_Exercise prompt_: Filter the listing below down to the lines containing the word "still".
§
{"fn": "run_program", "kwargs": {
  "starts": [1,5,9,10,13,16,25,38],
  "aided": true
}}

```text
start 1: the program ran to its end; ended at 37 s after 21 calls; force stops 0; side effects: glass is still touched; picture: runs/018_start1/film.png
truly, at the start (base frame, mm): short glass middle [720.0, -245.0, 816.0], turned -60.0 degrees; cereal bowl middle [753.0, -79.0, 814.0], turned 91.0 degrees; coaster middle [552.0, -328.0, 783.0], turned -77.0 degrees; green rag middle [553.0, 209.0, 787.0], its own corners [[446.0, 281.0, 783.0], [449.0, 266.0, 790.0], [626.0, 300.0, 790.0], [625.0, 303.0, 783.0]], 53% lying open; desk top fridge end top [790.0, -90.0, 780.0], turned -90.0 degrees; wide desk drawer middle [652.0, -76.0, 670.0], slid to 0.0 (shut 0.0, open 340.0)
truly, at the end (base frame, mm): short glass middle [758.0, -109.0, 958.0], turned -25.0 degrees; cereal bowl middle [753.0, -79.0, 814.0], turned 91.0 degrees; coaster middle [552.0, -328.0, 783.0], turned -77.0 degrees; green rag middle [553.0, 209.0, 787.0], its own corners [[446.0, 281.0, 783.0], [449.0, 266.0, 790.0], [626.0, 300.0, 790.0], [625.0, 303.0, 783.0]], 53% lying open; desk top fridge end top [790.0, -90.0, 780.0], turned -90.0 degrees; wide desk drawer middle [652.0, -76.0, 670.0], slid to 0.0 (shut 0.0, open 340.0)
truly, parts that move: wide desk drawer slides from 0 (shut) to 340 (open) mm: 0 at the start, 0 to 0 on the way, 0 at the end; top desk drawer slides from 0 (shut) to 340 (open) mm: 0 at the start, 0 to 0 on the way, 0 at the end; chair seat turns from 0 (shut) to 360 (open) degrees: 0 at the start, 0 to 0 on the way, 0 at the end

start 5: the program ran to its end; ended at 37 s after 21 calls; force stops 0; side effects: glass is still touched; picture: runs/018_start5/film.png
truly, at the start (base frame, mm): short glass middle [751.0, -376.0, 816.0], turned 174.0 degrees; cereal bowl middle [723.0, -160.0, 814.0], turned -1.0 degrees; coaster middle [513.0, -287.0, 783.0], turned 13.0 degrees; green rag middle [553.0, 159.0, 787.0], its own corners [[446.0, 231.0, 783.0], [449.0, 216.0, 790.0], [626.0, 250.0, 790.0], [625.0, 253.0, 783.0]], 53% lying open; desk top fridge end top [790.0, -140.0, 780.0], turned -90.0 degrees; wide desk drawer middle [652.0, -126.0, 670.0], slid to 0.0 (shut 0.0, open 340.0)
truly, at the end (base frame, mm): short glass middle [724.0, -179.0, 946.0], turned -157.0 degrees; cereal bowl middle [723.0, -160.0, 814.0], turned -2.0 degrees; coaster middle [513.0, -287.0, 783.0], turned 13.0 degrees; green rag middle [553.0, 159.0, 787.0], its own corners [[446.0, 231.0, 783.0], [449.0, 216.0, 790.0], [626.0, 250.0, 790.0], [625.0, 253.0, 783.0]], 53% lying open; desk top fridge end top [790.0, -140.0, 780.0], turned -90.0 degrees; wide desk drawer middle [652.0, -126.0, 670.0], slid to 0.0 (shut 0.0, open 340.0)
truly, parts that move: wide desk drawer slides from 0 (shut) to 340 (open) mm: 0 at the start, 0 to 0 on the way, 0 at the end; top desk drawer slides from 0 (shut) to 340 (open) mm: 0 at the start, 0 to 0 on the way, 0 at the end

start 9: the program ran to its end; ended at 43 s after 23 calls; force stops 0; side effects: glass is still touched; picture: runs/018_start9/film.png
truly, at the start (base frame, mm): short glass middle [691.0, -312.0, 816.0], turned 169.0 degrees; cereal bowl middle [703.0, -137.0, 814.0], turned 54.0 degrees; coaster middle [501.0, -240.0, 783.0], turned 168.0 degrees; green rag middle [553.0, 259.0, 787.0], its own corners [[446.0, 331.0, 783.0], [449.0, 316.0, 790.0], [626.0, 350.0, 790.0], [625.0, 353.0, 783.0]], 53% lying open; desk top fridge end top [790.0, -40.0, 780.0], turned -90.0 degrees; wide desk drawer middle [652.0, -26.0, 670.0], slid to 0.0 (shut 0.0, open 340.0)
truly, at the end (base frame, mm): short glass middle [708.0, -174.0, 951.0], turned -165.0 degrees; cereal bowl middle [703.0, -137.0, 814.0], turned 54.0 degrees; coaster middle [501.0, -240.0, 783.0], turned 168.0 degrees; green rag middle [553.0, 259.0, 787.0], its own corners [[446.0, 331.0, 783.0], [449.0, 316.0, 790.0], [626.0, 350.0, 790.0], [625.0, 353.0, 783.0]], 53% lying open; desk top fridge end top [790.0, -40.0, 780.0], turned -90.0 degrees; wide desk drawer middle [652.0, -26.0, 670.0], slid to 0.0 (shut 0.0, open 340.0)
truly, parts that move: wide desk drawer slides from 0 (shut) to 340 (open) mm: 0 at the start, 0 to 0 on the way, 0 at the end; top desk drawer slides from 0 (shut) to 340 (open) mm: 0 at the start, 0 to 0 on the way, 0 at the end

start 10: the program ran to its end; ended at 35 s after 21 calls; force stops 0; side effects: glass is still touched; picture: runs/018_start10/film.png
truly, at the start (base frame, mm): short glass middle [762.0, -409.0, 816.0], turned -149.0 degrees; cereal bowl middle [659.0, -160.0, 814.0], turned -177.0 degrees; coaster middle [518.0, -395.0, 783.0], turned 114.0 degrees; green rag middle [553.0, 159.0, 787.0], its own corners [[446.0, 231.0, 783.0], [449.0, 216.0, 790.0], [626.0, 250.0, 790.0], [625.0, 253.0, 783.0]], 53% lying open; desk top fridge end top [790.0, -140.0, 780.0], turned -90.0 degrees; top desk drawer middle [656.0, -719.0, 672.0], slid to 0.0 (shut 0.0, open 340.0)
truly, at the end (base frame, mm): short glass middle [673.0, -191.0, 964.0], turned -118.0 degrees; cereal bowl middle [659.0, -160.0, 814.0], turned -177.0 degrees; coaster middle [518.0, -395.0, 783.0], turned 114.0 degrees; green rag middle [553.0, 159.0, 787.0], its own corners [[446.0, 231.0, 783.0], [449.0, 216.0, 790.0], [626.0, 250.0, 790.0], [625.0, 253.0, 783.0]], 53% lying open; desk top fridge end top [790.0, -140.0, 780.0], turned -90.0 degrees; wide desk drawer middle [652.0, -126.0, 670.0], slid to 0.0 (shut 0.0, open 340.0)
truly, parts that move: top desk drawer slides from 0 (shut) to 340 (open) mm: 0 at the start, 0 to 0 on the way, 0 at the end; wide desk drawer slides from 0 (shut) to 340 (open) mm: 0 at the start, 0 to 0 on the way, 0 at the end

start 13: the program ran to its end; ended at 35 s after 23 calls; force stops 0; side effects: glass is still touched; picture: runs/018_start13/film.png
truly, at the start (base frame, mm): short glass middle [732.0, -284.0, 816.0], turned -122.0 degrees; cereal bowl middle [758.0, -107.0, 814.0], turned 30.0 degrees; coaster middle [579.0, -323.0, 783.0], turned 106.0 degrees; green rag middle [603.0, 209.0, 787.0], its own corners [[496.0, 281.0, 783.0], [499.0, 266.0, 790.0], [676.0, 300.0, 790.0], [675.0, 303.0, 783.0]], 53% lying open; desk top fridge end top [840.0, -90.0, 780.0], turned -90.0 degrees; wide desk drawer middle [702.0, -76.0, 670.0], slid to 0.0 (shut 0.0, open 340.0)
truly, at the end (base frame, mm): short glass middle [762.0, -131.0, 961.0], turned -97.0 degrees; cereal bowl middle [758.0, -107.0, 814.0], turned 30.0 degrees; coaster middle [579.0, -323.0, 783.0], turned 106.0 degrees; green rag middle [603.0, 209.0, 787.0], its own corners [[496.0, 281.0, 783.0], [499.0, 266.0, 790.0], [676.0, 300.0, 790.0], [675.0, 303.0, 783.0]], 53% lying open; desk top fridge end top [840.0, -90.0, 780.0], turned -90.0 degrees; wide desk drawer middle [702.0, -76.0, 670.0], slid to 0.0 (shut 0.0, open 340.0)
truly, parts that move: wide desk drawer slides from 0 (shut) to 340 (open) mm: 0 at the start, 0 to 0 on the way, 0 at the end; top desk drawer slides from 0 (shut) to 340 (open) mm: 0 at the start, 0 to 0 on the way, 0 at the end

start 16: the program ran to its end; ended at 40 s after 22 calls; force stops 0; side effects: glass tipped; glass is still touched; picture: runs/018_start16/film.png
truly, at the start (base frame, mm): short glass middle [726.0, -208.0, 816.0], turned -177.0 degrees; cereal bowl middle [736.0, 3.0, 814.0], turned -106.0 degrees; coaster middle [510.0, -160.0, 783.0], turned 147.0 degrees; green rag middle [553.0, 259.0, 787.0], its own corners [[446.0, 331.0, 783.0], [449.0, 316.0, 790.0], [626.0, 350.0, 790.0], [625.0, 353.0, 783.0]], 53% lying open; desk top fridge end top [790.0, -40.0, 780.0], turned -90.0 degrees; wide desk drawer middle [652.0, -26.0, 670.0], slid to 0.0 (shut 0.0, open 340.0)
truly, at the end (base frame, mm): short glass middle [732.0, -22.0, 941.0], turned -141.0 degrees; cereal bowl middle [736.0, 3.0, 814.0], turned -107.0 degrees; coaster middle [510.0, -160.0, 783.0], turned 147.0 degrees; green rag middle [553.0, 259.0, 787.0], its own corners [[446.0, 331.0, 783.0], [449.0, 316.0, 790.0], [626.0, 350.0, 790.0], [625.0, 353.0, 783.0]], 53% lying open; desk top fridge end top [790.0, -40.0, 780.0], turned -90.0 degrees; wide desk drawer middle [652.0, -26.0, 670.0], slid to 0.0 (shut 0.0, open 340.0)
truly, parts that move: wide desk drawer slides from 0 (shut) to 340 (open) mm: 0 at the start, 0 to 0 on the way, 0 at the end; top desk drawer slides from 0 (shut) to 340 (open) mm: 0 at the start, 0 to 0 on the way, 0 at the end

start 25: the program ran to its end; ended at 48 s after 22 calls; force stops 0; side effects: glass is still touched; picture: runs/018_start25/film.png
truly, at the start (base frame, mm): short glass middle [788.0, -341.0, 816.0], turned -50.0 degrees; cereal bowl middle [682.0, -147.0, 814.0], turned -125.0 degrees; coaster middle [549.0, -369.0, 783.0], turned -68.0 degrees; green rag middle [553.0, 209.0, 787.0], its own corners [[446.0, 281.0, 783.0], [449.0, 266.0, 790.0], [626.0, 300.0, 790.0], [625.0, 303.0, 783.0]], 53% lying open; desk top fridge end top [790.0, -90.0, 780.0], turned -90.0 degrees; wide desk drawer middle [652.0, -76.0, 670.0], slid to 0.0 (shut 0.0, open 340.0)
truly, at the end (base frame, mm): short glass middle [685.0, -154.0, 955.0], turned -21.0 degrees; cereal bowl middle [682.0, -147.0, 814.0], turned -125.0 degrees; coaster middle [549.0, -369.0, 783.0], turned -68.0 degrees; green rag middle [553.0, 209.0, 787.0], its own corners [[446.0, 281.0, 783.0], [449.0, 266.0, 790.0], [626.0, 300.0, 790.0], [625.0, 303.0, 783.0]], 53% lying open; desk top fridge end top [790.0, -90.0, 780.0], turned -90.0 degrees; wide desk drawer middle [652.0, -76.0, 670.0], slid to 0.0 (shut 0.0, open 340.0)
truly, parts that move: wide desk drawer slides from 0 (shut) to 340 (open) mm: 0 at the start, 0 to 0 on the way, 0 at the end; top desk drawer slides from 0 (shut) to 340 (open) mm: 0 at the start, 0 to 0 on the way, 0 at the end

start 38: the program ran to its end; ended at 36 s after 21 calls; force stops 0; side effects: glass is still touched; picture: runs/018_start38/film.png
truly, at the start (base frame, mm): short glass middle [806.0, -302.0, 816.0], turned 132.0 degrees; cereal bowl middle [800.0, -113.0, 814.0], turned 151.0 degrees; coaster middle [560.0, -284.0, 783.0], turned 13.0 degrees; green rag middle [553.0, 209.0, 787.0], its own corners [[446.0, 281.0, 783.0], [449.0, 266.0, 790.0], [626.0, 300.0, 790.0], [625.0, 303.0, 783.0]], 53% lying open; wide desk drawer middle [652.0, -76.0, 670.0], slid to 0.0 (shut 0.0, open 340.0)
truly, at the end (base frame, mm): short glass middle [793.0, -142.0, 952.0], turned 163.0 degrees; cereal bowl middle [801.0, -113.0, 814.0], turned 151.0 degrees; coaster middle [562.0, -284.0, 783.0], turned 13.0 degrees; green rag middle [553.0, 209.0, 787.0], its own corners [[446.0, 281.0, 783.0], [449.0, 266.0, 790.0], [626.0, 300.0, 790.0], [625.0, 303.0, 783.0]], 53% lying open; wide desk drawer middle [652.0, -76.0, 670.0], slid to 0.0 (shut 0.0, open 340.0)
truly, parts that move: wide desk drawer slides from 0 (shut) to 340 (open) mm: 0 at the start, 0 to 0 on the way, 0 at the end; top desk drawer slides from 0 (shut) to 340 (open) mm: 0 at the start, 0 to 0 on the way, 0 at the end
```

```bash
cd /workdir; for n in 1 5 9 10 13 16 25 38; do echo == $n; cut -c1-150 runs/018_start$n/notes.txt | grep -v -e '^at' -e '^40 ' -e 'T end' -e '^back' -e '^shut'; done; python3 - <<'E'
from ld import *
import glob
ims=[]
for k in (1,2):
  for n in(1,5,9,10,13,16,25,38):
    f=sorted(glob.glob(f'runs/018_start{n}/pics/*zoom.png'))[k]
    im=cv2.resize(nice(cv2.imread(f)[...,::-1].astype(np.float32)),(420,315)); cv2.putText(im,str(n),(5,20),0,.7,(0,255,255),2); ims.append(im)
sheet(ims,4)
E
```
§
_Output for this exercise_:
start 1: the program ran to its end; ended at 37 s after 21 calls; force stops 0; side effects: glass is still touched; picture: runs/018_start1/film.png
start 5: the program ran to its end; ended at 37 s after 21 calls; force stops 0; side effects: glass is still touched; picture: runs/018_start5/film.png
start 9: the program ran to its end; ended at 43 s after 23 calls; force stops 0; side effects: glass is still touched; picture: runs/018_start9/film.png
start 10: the program ran to its end; ended at 35 s after 21 calls; force stops 0; side effects: glass is still touched; picture: runs/018_start10/film.png
start 13: the program ran to its end; ended at 35 s after 23 calls; force stops 0; side effects: glass is still touched; picture: runs/018_start13/film.png
start 16: the program ran to its end; ended at 40 s after 22 calls; force stops 0; side effects: glass tipped; glass is still touched; picture: runs/018_start16/film.png
start 25: the program ran to its end; ended at 48 s after 22 calls; force stops 0; side effects: glass is still touched; picture: runs/018_start25/film.png
start 38: the program ran to its end; ended at 36 s after 21 calls; force stops 0; side effects: glass is still touched; picture: runs/018_start38/film.png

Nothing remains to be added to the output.